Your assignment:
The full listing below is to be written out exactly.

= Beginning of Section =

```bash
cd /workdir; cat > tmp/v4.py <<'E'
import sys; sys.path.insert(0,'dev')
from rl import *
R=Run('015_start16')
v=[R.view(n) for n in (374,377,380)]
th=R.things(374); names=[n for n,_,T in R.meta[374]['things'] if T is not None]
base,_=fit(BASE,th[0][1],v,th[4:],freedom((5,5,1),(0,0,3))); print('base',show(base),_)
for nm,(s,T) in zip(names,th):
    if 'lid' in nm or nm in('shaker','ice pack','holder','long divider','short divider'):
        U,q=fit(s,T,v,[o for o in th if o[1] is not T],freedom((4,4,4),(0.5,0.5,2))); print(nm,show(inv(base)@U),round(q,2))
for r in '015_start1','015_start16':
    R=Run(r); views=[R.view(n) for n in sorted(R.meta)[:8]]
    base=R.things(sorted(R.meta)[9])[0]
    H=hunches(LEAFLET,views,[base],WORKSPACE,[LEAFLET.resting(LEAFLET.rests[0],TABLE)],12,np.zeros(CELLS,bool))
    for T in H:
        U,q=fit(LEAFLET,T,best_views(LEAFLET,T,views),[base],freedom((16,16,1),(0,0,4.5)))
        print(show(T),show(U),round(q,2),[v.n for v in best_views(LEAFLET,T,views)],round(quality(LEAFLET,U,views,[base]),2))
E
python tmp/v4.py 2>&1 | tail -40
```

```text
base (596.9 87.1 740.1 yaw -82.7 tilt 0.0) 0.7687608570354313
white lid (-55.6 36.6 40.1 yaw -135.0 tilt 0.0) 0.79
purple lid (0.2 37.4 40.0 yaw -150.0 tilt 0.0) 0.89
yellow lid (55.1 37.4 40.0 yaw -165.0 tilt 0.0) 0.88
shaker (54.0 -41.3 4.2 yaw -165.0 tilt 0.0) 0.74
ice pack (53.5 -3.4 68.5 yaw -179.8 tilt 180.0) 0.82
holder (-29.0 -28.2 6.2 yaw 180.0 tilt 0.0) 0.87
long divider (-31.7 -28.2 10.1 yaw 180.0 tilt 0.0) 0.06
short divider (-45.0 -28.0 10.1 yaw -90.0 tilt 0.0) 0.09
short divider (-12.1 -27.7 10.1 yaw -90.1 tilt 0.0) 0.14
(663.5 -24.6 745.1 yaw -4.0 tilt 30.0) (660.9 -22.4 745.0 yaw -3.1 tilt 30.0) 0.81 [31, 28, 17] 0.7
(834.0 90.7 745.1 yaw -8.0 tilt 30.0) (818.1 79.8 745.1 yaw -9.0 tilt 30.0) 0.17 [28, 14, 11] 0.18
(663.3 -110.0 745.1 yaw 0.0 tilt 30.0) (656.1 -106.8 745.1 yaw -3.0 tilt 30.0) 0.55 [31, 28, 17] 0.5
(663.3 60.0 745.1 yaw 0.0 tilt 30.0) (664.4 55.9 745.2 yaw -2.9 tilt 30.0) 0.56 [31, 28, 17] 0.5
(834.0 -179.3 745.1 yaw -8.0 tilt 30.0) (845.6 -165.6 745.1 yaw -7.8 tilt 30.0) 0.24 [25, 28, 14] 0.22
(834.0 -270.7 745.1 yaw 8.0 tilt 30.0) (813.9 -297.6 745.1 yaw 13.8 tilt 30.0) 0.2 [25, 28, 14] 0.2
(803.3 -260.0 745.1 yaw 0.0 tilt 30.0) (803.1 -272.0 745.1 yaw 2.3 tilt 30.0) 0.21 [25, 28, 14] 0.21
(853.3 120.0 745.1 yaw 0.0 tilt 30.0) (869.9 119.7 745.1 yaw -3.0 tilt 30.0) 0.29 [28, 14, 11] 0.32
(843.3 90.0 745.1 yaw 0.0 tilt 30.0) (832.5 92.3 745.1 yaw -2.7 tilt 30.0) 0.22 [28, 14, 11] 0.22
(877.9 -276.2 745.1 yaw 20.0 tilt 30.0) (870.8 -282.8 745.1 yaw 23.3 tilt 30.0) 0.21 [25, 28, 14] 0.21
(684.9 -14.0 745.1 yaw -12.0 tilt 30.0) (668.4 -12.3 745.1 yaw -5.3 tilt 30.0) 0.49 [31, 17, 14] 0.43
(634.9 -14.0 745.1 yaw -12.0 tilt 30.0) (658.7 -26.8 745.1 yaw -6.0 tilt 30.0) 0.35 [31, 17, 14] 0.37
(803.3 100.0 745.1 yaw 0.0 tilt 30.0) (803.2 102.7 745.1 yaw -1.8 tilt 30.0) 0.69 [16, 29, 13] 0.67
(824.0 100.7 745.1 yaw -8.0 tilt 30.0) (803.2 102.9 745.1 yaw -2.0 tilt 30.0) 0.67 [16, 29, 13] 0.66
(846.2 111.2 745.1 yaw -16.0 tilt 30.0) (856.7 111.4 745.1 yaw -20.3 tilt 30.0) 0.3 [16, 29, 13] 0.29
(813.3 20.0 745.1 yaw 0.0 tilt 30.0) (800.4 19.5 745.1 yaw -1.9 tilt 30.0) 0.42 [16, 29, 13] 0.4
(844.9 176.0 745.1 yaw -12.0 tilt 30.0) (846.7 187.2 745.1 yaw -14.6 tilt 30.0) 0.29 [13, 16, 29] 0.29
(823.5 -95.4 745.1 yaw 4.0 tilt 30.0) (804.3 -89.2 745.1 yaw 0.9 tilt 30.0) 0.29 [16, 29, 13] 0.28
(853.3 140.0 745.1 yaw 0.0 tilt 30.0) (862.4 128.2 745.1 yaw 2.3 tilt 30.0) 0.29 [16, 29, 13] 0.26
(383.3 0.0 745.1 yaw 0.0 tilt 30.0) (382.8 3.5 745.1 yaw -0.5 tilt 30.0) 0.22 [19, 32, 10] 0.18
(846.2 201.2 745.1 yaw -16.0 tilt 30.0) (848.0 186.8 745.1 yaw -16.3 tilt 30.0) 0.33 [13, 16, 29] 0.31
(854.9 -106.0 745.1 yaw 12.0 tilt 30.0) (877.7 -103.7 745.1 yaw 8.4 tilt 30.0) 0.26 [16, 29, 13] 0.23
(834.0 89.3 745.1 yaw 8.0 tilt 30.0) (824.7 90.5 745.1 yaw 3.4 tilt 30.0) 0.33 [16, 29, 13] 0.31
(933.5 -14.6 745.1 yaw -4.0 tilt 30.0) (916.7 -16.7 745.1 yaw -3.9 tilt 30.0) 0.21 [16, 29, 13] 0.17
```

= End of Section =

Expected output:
```bash
cd /workdir; cat > tmp/v4.py <<'E'
import sys; sys.path.insert(0,'dev')
from rl import *
R=Run('015_start16')
v=[R.view(n) for n in (374,377,380)]
th=R.things(374); names=[n for n,_,T in R.meta[374]['things'] if T is not None]
base,_=fit(BASE,th[0][1],v,th[4:],freedom((5,5,1),(0,0,3))); print('base',show(base),_)
for nm,(s,T) in zip(names,th):
    if 'lid' in nm or nm in('shaker','ice pack','holder','long divider','short divider'):
        U,q=fit(s,T,v,[o for o in th if o[1] is not T],freedom((4,4,4),(0.5,0.5,2))); print(nm,show(inv(base)@U),round(q,2))
for r in '015_start1','015_start16':
    R=Run(r); views=[R.view(n) for n in sorted(R.meta)[:8]]
    base=R.things(sorted(R.meta)[9])[0]
    H=hunches(LEAFLET,views,[base],WORKSPACE,[LEAFLET.resting(LEAFLET.rests[0],TABLE)],12,np.zeros(CELLS,bool))
    for T in H:
        U,q=fit(LEAFLET,T,best_views(LEAFLET,T,views),[base],freedom((16,16,1),(0,0,4.5)))
        print(show(T),show(U),round(q,2),[v.n for v in best_views(LEAFLET,T,views)],round(quality(LEAFLET,U,views,[base]),2))
E
python tmp/v4.py 2>&1 | tail -40
```

```text
base (596.9 87.1 740.1 yaw -82.7 tilt 0.0) 0.7687608570354313
white lid (-55.6 36.6 40.1 yaw -135.0 tilt 0.0) 0.79
purple lid (0.2 37.4 40.0 yaw -150.0 tilt 0.0) 0.89
yellow lid (55.1 37.4 40.0 yaw -165.0 tilt 0.0) 0.88
shaker (54.0 -41.3 4.2 yaw -165.0 tilt 0.0) 0.74
ice pack (53.5 -3.4 68.5 yaw -179.8 tilt 180.0) 0.82
holder (-29.0 -28.2 6.2 yaw 180.0 tilt 0.0) 0.87
long divider (-31.7 -28.2 10.1 yaw 180.0 tilt 0.0) 0.06
short divider (-45.0 -28.0 10.1 yaw -90.0 tilt 0.0) 0.09
short divider (-12.1 -27.7 10.1 yaw -90.1 tilt 0.0) 0.14
(663.5 -24.6 745.1 yaw -4.0 tilt 30.0) (660.9 -22.4 745.0 yaw -3.1 tilt 30.0) 0.81 [31, 28, 17] 0.7
(834.0 90.7 745.1 yaw -8.0 tilt 30.0) (818.1 79.8 745.1 yaw -9.0 tilt 30.0) 0.17 [28, 14, 11] 0.18
(663.3 -110.0 745.1 yaw 0.0 tilt 30.0) (656.1 -106.8 745.1 yaw -3.0 tilt 30.0) 0.55 [31, 28, 17] 0.5
(663.3 60.0 745.1 yaw 0.0 tilt 30.0) (664.4 55.9 745.2 yaw -2.9 tilt 30.0) 0.56 [31, 28, 17] 0.5
(834.0 -179.3 745.1 yaw -8.0 tilt 30.0) (845.6 -165.6 745.1 yaw -7.8 tilt 30.0) 0.24 [25, 28, 14] 0.22
(834.0 -270.7 745.1 yaw 8.0 tilt 30.0) (813.9 -297.6 745.1 yaw 13.8 tilt 30.0) 0.2 [25, 28, 14] 0.2
(803.3 -260.0 745.1 yaw 0.0 tilt 30.0) (803.1 -272.0 745.1 yaw 2.3 tilt 30.0) 0.21 [25, 28, 14] 0.21
(853.3 120.0 745.1 yaw 0.0 tilt 30.0) (869.9 119.7 745.1 yaw -3.0 tilt 30.0) 0.29 [28, 14, 11] 0.32
(843.3 90.0 745.1 yaw 0.0 tilt 30.0) (832.5 92.3 745.1 yaw -2.7 tilt 30.0) 0.22 [28, 14, 11] 0.22
(877.9 -276.2 745.1 yaw 20.0 tilt 30.0) (870.8 -282.8 745.1 yaw 23.3 tilt 30.0) 0.21 [25, 28, 14] 0.21
(684.9 -14.0 745.1 yaw -12.0 tilt 30.0) (668.4 -12.3 745.1 yaw -5.3 tilt 30.0) 0.49 [31, 17, 14] 0.43
(634.9 -14.0 745.1 yaw -12.0 tilt 30.0) (658.7 -26.8 745.1 yaw -6.0 tilt 30.0) 0.35 [31, 17, 14] 0.37
(803.3 100.0 745.1 yaw 0.0 tilt 30.0) (803.2 102.7 745.1 yaw -1.8 tilt 30.0) 0.69 [16, 29, 13] 0.67
(824.0 100.7 745.1 yaw -8.0 tilt 30.0) (803.2 102.9 745.1 yaw -2.0 tilt 30.0) 0.67 [16, 29, 13] 0.66
(846.2 111.2 745.1 yaw -16.0 tilt 30.0) (856.7 111.4 745.1 yaw -20.3 tilt 30.0) 0.3 [16, 29, 13] 0.29
(813.3 20.0 745.1 yaw 0.0 tilt 30.0) (800.4 19.5 745.1 yaw -1.9 tilt 30.0) 0.42 [16, 29, 13] 0.4
(844.9 176.0 745.1 yaw -12.0 tilt 30.0) (846.7 187.2 745.1 yaw -14.6 tilt 30.0) 0.29 [13, 16, 29] 0.29
(823.5 -95.4 745.1 yaw 4.0 tilt 30.0) (804.3 -89.2 745.1 yaw 0.9 tilt 30.0) 0.29 [16, 29, 13] 0.28
(853.3 140.0 745.1 yaw 0.0 tilt 30.0) (862.4 128.2 745.1 yaw 2.3 tilt 30.0) 0.29 [16, 29, 13] 0.26
(383.3 0.0 745.1 yaw 0.0 tilt 30.0) (382.8 3.5 745.1 yaw -0.5 tilt 30.0) 0.22 [19, 32, 10] 0.18
(846.2 201.2 745.1 yaw -16.0 tilt 30.0) (848.0 186.8 745.1 yaw -16.3 tilt 30.0) 0.33 [13, 16, 29] 0.31
(854.9 -106.0 745.1 yaw 12.0 tilt 30.0) (877.7 -103.7 745.1 yaw 8.4 tilt 30.0) 0.26 [16, 29, 13] 0.23
(834.0 89.3 745.1 yaw 8.0 tilt 30.0) (824.7 90.5 745.1 yaw 3.4 tilt 30.0) 0.33 [16, 29, 13] 0.31
(933.5 -14.6 745.1 yaw -4.0 tilt 30.0) (916.7 -16.7 745.1 yaw -3.9 tilt 30.0) 0.21 [16, 29, 13] 0.17
```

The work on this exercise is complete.